Na discussão sobre a retoma, tragam a biodiversidade para a equação

Este apelo dirige-se a todos, não apenas aos decisores políticos e empresariais, mas a todos os que com o seu conhecimento podem ajudar a integrar o valor dos recursos naturais e dos ecossistemas na economia.

Não sou médica nem sou economista. Sou bióloga e confesso-vos que esta discussão sobre a retoma pós-pandemia me arrepia, por não ver ninguém que traga a biodiversidade para a equação. A biodiversidade é a base da saúde humana e é também a base da economia e das nossas sociedades, e por isso deve ser respeitada, valorizada e integrada num novo modelo de desenvolvimento.

Há já muitos anos que uma frase martela dentro da minha cabeça: mudar é preciso, mudar é preciso, mudar é preciso! Por vezes não lhe presto atenção, outras vezes encontro sinais de esperança, mas a maior parte do tempo é de angústia por ver apenas pequenas mudanças muito lentas. Ao longo das décadas, tenho acompanhado os alertas e mensagens da comunidade científica internacional mais ligada às ciências naturais sobre a necessidade de encontrar outro modelo de desenvolvimento. Fui seguindo à distância as grandes conferências internacionais sobre desenvolvimento sustentável, e analisei cada declaração final com cuidado e com esperança, principalmente muita esperança. São textos lindos e merecem ser lidos por todos, mas constatar que com o passar dos anos são quase apenas isso, é muito triste para quem como eu acredita tão fortemente na necessidade de mudança.

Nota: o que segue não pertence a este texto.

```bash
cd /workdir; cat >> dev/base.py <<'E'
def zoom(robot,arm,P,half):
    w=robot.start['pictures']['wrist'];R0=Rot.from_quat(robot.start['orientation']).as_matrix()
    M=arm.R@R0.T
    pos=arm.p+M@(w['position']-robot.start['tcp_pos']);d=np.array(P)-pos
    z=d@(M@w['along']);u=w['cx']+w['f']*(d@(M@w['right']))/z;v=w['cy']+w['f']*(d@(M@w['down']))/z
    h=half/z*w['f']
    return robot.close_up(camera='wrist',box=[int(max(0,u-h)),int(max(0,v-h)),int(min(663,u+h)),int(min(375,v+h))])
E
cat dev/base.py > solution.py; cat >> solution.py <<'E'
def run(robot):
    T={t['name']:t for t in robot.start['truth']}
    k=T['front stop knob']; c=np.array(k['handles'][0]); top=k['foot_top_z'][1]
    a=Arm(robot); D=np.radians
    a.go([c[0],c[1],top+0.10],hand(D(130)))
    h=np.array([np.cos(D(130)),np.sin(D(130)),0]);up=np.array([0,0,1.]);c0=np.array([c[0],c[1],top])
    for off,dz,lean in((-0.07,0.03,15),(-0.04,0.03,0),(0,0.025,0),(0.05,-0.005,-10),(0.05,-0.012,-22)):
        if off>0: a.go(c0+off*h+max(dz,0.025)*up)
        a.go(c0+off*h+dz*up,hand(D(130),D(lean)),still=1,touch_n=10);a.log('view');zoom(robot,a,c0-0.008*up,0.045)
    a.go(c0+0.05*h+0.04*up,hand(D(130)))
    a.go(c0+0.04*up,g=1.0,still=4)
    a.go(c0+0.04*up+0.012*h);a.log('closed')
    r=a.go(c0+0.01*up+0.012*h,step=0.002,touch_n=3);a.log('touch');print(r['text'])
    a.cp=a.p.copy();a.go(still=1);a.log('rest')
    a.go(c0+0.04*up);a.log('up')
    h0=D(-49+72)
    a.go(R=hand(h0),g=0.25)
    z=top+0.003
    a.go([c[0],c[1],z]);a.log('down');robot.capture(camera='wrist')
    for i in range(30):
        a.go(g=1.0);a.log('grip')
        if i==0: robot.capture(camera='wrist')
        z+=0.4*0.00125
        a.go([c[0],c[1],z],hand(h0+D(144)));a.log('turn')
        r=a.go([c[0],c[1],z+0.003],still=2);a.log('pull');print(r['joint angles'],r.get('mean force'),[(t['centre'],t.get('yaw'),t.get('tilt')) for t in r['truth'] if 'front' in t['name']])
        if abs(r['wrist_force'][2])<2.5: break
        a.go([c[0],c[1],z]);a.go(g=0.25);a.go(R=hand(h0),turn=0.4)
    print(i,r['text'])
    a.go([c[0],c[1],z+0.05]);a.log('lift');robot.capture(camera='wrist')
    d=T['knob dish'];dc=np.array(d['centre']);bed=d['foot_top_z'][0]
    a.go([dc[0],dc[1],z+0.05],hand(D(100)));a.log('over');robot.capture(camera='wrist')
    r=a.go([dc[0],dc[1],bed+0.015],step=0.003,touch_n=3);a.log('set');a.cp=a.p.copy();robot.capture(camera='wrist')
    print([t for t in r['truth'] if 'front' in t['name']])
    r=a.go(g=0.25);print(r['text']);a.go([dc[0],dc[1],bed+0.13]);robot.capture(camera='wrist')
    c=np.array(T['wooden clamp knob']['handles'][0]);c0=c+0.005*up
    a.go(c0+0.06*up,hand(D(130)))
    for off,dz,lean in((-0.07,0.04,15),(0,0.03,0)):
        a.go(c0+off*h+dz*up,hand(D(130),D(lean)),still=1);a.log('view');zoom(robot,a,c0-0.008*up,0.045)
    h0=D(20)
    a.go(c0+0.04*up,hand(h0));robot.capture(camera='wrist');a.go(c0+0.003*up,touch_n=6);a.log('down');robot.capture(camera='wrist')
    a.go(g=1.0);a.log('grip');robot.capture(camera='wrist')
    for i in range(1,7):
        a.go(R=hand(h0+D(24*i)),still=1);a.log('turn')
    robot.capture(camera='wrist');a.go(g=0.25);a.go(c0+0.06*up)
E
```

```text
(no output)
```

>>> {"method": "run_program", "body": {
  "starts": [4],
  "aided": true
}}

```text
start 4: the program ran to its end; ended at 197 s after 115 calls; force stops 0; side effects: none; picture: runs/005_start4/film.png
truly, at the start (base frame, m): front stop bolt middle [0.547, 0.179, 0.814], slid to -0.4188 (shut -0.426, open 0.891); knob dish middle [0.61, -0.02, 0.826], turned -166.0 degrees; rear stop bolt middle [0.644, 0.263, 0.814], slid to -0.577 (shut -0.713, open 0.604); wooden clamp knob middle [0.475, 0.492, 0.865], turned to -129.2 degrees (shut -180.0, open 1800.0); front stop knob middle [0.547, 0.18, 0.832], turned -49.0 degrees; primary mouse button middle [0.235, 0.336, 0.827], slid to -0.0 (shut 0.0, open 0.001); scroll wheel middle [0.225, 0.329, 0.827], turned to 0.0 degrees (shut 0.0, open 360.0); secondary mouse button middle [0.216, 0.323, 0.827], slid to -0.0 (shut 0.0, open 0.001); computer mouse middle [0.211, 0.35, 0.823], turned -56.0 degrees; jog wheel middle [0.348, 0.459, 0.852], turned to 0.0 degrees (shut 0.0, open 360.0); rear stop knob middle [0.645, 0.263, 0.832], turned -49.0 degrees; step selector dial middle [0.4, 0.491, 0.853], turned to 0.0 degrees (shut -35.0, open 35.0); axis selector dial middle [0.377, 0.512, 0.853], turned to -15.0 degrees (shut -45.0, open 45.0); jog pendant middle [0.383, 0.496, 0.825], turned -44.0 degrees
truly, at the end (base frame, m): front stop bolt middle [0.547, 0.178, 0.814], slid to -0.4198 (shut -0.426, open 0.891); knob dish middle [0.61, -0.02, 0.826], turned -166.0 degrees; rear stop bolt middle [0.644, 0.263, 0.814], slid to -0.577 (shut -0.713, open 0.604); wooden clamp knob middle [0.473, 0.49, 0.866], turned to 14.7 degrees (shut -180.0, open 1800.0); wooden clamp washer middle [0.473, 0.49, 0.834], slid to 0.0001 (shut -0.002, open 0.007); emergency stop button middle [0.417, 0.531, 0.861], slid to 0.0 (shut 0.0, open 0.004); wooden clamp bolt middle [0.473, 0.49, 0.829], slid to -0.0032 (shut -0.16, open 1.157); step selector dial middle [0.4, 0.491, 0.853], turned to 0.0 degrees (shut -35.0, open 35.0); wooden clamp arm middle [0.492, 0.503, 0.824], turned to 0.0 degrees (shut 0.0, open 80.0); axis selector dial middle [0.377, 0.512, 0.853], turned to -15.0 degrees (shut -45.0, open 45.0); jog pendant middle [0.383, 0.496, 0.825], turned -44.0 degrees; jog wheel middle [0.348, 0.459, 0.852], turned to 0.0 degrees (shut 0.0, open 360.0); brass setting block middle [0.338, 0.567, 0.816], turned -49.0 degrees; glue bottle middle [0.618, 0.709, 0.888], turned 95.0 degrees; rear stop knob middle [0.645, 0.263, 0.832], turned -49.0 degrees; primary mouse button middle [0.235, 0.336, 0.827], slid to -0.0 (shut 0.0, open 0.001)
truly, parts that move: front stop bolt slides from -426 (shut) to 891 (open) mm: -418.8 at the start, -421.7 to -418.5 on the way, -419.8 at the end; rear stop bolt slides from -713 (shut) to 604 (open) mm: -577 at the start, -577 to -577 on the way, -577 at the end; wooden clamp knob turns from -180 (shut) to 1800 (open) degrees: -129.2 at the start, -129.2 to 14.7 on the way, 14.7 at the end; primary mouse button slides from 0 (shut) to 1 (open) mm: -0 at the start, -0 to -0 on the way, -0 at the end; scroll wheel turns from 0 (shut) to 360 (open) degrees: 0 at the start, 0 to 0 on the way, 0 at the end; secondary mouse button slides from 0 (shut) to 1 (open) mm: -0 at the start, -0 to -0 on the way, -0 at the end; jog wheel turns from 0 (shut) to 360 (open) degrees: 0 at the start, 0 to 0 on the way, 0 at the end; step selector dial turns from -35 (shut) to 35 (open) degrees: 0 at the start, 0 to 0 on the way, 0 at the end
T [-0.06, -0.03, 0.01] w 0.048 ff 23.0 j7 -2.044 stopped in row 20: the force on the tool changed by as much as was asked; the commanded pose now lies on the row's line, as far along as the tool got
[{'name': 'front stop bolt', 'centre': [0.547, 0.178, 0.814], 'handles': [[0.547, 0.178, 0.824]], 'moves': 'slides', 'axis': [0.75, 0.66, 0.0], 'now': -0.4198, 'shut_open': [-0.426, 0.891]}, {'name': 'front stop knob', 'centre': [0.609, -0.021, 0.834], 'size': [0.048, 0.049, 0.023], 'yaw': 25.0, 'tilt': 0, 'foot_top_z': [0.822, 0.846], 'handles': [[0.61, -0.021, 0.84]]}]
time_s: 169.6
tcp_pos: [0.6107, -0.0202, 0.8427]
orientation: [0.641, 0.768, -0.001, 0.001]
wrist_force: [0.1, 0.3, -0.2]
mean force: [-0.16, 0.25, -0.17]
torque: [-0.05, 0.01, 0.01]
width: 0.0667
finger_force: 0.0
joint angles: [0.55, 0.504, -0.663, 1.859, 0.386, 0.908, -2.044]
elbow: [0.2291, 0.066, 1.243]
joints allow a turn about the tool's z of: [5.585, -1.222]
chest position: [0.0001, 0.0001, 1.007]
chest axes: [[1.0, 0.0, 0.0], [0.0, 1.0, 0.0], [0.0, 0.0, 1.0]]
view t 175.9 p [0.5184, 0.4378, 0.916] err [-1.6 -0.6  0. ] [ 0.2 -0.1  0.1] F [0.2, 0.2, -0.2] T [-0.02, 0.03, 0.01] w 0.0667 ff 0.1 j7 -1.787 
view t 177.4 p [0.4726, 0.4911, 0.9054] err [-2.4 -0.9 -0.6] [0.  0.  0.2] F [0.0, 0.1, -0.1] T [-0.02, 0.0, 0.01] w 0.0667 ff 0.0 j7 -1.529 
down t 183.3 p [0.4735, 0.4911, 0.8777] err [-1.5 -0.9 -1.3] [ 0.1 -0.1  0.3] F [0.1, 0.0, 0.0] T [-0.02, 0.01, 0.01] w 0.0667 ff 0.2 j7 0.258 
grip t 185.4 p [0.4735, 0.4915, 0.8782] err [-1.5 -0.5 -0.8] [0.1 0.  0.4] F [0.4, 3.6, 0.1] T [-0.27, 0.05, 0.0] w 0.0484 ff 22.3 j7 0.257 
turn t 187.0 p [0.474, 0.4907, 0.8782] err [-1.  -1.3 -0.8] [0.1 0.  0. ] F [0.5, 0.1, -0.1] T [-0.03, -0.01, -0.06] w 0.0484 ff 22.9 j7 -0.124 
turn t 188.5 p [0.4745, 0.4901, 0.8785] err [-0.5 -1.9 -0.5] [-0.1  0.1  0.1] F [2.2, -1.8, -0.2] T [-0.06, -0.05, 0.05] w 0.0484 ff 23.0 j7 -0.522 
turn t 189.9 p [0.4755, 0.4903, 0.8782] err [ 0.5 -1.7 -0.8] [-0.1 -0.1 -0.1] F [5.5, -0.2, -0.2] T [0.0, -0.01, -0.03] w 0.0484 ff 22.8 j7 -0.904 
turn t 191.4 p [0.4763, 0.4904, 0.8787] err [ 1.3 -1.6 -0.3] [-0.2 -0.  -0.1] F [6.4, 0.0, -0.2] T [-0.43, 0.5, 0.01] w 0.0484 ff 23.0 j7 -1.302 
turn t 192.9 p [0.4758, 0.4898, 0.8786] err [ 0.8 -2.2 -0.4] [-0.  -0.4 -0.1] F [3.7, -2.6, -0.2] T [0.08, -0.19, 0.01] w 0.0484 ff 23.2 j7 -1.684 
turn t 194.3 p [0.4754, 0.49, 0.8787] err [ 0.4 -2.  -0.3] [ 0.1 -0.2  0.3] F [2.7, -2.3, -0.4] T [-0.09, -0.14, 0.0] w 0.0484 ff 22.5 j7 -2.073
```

Desde que começou o confinamento comecei a ouvir comentadores e a ler notícias e artigos de opinião mais atentamente (como todos nós). Inicialmente, a minha preocupação foi saber mais sobre este vírus e perceber que medidas de proteção recomendam os especialistas. Rapidamente, este diálogo e apoio da ciência à sociedade começou a dar muitos frutos, dos quais o mais paradigmático exemplo é porventura o teste desenvolvido pelo Instituto de Medicina Molecular com reagentes produzidos à escala nacional. Tem sido extraordinariamente inspirador ver como a comunidade científica se uniu para encontrar respostas e soluções para apoiar profissionais de saúde e decisores (desde os decisores domésticos que somos todos nós até aos decisores políticos que nos governam). Muitos parabéns a todos pelo sentido de civismo, por serem um exemplo, um farol que guia na tormenta.

Mas com o passar dos dias, o discurso começou a ficar cada vez mais centrado na retoma económica e comecei a ficar inquieta, arrepiada mesmo… porque, por um lado, parece que os economistas percebem muito claramente que sem saúde não há economia, mas por outro não só não mostram sinais de estarem à procura de modelos diferentes, como na verdade continuam a guiar-se pelos mesmos indicadores e racionais de sempre. Por isso, sinto esta necessidade de lhes sussurrar ao ouvido: é tempo de mudar! A equação não está completa se não considerar a saúde dos ecossistemas!

Aqui assumo apenas o papel de mensageira. São todos os grandes investigadores de ciências naturais que há já muitas décadas nos explicam com lapidar simplicidade que os sistemas estão todos interligados, que as pessoas dependem da natureza e a natureza depende das pessoas. Desde a revolução industrial temos beneficiado imensíssimo da exploração de recursos naturais, mas a nossa ambição desmedida focou-se num crescimento sem limites. Aí está o equívoco dos economistas: não se pode esperar que o mercado regule a exploração de recursos finitos.

Por isso, mais do que observar as mudanças na natureza provocadas pela paragem forçada pela pandemia, o que interessa agora é refletir sobre esta relação de interdependência entre os sistemas naturais, a economia e a sociedade. Juntar o ambiente à equação dos novos modelos de desenvolvimento sustentável e procurar mudar!

Este apelo dirige-se a todos, não apenas aos decisores políticos e empresariais, mas a todos os que com o seu conhecimento e experiência podem ajudar a encontrar as melhores soluções para corporizar uma mudança no modelo económico, isto é, a integração do valor dos recursos naturais e dos ecossistemas na economia.

O tempo de mudança é agora! Como ouvi dizer num destes dias: uma crise é algo demasiado importante para ser desperdiçado. Por isso, uma crise é tão assustadora quanto excitante. Fico esperançada principalmente nestas novas gerações. Espero que os mais experientes os vão buscar rapidamente e os juntem para desenvolver novas soluções. Ninguém sabe o que resultará, mas como todos sabemos, a nossa casa comum está a arder e não há tempo a perder.